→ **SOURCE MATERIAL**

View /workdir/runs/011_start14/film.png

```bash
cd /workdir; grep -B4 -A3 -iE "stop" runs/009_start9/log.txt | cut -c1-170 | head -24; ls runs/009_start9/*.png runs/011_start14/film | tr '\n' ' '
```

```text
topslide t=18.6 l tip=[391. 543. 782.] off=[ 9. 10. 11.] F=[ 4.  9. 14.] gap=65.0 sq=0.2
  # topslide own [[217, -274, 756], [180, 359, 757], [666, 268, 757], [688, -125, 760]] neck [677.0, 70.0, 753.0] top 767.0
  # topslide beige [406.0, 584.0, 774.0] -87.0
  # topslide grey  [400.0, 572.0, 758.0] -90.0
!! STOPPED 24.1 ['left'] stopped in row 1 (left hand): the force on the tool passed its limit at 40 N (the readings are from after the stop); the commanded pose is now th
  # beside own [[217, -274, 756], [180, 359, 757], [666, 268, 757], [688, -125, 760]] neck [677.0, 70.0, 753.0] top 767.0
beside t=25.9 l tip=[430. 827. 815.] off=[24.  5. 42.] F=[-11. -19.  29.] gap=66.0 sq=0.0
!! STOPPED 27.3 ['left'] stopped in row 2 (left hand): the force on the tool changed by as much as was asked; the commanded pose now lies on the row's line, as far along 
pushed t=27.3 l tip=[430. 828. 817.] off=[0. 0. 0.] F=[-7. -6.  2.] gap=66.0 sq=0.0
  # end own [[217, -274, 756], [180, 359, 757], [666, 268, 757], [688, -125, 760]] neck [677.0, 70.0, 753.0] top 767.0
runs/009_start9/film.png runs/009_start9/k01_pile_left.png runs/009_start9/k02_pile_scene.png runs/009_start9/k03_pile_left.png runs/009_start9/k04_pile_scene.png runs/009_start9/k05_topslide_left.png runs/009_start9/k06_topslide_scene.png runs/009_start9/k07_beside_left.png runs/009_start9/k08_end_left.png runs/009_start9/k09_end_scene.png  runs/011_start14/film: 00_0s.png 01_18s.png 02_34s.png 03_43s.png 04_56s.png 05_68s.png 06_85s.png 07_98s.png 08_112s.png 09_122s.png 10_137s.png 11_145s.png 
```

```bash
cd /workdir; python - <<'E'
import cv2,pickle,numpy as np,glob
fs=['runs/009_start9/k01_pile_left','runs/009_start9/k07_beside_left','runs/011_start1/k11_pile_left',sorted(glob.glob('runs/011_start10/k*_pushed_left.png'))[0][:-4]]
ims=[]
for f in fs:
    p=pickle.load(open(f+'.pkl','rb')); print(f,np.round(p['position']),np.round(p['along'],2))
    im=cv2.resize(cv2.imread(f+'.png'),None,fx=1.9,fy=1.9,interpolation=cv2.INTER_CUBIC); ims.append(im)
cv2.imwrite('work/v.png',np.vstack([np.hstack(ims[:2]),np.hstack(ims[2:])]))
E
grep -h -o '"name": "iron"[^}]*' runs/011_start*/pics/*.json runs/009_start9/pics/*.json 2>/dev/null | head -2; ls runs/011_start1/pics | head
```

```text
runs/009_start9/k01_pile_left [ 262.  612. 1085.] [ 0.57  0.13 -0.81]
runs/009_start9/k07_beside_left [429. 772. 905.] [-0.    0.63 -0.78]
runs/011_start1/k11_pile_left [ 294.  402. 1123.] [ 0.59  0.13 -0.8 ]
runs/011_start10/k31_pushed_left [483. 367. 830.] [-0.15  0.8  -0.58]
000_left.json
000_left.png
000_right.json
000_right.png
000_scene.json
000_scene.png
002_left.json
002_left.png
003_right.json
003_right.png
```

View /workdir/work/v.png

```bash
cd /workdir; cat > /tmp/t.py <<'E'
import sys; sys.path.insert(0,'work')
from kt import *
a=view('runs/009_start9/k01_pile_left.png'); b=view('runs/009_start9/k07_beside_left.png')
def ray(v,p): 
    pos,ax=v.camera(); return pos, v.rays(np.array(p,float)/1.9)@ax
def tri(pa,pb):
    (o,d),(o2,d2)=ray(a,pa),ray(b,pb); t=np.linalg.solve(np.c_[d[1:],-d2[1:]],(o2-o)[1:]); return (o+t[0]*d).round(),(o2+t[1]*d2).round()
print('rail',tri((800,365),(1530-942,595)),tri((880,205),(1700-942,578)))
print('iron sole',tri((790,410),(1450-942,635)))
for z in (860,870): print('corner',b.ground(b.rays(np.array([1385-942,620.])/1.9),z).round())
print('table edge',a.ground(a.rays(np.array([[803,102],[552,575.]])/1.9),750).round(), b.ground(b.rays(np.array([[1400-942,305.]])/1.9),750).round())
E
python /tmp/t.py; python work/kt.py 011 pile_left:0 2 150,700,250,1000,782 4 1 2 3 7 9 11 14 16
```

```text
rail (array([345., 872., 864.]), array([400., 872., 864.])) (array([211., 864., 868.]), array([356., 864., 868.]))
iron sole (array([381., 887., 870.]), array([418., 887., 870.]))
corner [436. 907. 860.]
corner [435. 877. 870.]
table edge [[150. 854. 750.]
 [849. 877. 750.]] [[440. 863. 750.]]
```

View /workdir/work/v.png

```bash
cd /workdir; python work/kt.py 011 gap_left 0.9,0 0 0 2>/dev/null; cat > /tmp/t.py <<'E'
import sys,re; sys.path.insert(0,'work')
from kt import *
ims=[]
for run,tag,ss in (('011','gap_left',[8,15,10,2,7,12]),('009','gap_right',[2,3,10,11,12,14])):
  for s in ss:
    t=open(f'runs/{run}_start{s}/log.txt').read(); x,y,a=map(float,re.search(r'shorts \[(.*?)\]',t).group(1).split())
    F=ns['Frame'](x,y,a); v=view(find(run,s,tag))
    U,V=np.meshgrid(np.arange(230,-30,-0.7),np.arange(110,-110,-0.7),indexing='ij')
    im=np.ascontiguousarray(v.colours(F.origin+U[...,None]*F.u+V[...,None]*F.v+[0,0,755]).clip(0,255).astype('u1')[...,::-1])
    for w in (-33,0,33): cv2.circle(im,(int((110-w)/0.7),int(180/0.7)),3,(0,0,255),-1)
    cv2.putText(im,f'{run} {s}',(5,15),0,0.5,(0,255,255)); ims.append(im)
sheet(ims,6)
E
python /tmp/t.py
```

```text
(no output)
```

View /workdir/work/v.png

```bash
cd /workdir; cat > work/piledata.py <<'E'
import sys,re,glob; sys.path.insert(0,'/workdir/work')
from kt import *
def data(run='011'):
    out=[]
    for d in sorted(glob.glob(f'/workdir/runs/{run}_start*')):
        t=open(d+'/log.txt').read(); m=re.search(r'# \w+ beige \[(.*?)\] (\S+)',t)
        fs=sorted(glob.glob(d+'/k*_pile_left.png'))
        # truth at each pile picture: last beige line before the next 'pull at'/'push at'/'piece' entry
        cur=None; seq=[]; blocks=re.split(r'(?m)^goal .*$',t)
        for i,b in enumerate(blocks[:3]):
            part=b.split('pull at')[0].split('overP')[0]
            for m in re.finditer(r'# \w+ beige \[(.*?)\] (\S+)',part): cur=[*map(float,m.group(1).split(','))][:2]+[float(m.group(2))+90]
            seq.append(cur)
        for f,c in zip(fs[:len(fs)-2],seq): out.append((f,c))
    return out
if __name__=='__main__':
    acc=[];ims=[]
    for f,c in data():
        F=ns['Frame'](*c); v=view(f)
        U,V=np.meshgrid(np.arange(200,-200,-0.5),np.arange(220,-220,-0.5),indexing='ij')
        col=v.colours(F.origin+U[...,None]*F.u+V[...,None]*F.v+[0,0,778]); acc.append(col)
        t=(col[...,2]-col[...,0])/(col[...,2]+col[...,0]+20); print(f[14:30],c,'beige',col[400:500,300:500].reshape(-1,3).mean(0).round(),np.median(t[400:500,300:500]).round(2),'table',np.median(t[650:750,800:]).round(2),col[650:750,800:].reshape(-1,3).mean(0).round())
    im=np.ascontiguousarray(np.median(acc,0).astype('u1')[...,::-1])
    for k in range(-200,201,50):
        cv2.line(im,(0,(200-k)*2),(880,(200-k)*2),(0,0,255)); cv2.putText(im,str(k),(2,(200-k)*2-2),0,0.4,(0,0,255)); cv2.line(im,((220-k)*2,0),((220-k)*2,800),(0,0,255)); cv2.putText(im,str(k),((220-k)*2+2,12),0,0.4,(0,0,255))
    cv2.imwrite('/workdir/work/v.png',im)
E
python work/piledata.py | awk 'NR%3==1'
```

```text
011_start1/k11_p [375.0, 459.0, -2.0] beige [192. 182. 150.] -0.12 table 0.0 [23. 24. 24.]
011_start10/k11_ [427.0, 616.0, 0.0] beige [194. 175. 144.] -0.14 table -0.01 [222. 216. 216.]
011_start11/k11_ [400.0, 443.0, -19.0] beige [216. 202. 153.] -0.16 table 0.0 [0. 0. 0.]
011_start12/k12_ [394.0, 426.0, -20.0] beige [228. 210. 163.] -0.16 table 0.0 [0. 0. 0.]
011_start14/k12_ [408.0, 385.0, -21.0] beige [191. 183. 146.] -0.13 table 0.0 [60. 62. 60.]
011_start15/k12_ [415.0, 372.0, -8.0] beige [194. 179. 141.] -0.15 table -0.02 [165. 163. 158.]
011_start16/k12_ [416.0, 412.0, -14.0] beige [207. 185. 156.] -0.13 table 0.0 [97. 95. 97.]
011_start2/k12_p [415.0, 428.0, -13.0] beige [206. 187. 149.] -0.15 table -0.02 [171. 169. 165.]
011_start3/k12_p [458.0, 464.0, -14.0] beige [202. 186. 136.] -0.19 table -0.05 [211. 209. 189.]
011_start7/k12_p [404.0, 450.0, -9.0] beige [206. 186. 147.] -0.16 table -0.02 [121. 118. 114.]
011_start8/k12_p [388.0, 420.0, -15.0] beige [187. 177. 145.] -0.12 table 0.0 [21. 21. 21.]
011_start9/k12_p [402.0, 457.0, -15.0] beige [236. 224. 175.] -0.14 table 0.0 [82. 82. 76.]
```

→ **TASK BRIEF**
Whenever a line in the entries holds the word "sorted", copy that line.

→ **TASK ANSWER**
fs=['runs/009_start9/k01_pile_left','runs/009_start9/k07_beside_left','runs/011_start1/k11_pile_left',sorted(glob.glob('runs/011_start10/k*_pushed_left.png'))[0][:-4]]
    for d in sorted(glob.glob(f'/workdir/runs/{run}_start*')):
        fs=sorted(glob.glob(d+'/k*_pile_left.png'))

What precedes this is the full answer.